Primo stipendio con coronavirus, nodo cash per imprese

Una lavoratrice di uno stabilimento Mc Donald's
Una lavoratrice di uno stabilimento Mc Donald's. (ANSA)

ROMA.  – “Il problema principale delle imprese adesso è la liquidità: senza non possono pagare i fornitori e chissà, a breve, non potranno neanche pagare i loro dipendenti”: l’ultimo a lanciare l’allarme è Emanuele Orsini, il leader della federazione di Confindustria delle imprese del settore del legno e dell’arredo.

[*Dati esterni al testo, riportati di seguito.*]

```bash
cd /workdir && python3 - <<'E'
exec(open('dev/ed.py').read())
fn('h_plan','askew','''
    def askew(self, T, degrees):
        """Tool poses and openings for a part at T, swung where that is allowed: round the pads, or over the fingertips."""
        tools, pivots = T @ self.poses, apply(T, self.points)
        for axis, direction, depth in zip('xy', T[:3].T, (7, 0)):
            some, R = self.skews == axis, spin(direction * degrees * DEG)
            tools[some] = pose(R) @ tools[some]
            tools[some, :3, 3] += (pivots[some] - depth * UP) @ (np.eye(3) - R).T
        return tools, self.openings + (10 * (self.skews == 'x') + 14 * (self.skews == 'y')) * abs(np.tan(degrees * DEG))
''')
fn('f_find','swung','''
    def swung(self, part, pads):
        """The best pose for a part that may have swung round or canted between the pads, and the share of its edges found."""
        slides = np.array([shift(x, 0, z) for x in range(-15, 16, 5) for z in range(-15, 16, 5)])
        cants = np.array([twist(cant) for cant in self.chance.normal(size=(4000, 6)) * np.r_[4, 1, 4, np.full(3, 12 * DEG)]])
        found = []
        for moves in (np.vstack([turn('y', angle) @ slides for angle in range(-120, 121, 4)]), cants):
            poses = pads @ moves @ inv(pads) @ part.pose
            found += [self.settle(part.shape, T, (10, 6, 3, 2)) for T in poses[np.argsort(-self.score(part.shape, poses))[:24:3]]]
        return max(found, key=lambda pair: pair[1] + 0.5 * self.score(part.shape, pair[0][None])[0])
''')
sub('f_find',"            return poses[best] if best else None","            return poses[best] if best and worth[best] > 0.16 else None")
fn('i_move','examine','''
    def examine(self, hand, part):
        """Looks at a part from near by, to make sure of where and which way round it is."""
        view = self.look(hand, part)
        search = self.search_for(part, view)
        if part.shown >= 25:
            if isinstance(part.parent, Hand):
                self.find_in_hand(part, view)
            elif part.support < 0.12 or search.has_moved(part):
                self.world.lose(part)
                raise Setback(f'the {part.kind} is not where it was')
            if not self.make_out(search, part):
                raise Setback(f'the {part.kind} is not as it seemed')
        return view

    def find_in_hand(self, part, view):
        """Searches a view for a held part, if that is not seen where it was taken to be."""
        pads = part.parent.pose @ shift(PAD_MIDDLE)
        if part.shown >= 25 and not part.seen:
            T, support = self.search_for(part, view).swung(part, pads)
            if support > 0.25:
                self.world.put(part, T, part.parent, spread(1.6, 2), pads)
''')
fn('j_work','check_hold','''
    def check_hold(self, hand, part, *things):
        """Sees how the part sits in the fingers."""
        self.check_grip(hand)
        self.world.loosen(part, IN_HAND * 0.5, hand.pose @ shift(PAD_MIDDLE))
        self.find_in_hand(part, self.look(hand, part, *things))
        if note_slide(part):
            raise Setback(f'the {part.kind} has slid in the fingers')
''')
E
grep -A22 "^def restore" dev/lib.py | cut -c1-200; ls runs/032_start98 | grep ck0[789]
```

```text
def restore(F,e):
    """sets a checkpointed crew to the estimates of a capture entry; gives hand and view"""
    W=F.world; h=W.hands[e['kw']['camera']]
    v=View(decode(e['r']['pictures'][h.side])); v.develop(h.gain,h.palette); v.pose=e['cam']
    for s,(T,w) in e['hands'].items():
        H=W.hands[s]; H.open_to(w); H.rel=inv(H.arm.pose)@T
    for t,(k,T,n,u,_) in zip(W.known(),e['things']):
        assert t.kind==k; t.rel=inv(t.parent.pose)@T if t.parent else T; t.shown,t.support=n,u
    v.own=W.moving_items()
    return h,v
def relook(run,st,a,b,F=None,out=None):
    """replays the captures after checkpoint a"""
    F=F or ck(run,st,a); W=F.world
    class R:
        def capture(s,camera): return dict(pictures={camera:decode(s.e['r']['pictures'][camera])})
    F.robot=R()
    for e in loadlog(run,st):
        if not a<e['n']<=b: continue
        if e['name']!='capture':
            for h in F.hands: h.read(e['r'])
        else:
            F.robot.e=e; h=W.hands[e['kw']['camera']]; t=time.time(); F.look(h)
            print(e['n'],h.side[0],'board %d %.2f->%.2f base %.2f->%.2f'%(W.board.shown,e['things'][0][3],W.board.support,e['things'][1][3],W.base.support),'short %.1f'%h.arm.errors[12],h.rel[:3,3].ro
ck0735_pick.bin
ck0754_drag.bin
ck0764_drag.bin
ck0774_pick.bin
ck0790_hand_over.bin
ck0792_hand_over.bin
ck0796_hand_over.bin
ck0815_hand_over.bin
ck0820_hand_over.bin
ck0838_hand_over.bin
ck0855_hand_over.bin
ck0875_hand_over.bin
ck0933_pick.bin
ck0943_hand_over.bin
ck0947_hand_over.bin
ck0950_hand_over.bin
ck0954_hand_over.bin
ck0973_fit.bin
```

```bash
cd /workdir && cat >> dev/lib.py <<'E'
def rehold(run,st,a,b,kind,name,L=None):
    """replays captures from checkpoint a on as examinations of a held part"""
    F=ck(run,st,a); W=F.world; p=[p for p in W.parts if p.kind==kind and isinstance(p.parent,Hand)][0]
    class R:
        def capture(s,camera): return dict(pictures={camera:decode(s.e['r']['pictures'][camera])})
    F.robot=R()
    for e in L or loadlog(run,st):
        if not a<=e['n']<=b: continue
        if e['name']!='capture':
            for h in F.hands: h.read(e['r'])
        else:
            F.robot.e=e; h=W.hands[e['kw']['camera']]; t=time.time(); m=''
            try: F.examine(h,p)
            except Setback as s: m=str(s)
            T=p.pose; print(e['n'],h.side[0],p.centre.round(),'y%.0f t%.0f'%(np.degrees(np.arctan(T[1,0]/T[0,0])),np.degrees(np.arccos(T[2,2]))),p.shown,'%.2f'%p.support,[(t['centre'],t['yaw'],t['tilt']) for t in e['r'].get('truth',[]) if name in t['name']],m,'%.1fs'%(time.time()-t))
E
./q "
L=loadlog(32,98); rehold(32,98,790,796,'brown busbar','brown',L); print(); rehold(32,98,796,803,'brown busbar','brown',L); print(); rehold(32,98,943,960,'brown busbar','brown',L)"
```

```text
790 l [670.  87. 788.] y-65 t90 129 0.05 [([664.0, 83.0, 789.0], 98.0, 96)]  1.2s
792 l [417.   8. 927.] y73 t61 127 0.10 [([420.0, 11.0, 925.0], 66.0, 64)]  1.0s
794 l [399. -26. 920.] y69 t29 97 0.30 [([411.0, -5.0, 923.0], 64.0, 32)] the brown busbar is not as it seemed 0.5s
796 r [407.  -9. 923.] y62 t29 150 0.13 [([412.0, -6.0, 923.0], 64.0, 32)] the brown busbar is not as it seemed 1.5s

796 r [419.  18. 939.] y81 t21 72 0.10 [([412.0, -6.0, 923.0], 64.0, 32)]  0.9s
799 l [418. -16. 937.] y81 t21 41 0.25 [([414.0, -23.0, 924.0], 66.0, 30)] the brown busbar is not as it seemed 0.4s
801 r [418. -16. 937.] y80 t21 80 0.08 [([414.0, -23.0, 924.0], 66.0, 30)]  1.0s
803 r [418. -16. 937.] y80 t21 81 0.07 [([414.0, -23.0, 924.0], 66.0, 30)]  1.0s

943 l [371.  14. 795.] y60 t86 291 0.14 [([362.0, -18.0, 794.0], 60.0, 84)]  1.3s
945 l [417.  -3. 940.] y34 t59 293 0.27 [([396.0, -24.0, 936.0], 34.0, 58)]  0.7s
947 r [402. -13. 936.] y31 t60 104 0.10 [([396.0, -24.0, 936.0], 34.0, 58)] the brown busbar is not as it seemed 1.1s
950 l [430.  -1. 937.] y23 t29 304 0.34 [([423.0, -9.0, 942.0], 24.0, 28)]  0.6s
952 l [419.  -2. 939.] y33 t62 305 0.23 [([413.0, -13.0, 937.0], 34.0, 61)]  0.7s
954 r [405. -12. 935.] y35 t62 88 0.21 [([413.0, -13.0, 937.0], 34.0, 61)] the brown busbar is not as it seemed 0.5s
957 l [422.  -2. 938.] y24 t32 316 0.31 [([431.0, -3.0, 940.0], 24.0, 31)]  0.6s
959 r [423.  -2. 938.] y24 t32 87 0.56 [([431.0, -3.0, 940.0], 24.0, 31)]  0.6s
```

Già da tempo Confindustria ha indicato al Governo che l’emergenza liquidità deve essere la priorità per le misure di sostegno alle imprese sul fronte dell’emergenza coronavirus.

Ogni rischio è legato all’eventualità che la paralisi del sistema produttivo possa protrarsi a lungo. Non ci sarebbe una emergenza immediata, non oggi mentre gli italiani si apprestano a ricevere la prima busta paga dal momento in cui è esplosa l’emergenza.

Per i prossimi mesi – spiegano fonti del sistema bancario – le misure del decreto Cura Italia permetteranno alle imprese, almeno quelle ‘sane’ prima dell’emergenza coronavirus, di far fronte alle scadenze indifferibili: le linee di crédito accordate non sono infatti del tutto utilizzate e sono di aiuto la flessibilità accordata da vigilanza Bce e Banca d’Italia, la moratoria sui prestiti già accordati, il rafforzamento delle garanzie pubbliche sul credito.  Peraltro, con la contrazione economica, la domanda di nuovi finanziamenti sarà contenuta.

Il decreto Cura Italia “appare inadeguato, nella dimensione e nelle modalità applicative, a far fronte alla drammatica crisi di liquidità che stanno affrontando le imprese italiane” avverte anche il presidente di Assonime, Innocenzo Cipolletta, in un documento presentato al Senato dall’associazione delle società quotate.

Il problema non è ovviamente limitato ai salari, anzi, investe tutto il meccanismo vitale per le imprese dell’equilibrio tra entrate e uscite, ricavi e costi. Confindustria lo ha sottolineato già con il primo approfondimento sulle misure “per una reazione immediata”, un documento di quattordici pagine inviato al Governo la scorsa settimana: sollecita “interventi urgenti per il sostegno finanziario delle imprese piccole, medie e grandi”.

E domenica scorsa, con una lettera al premier sulle criticità dello stop alle attività non essenziali, il presidente Vincenzo Boccia ha indicato come “determinante” la necessità di “sciogliere immediatamente il nodo del credito e più in generale della liquidità”, per evitare “conseguenze irreversibili”: “Già oggi percepiamo – ha sottolineato – la gravità dell’impatto sulla liquidità che le imprese tutte stanno già subendo”.

Il meccanismo è lapalissiano: con un “fatturato zero”, un “fatturato dell’Italia che non fa. Non si produce e non si vende” – per usare le parole con cui in questi giorni il presidente di Confindustria ha ribadito il problema – si fermano i flussi di cassa, non entrano soldi e le aziende rischiano di trovarsi nella condizione di non poter pagare i costi fissi, come rate di mutui, affitti, tasse, salari.  Quanto serve? “Dipende da azienda ad azienda”, “certo, parliamo di numeri nell’ordine di miliardi”.

Per far sopravvivere le imprese serve una iniezione di liquidità – sollecitano gli industriali -: non risorse a fondo perduto ma un flusso di credito garantito dallo Stato, un “debito di guerra” da ripagare “in trent’anni”.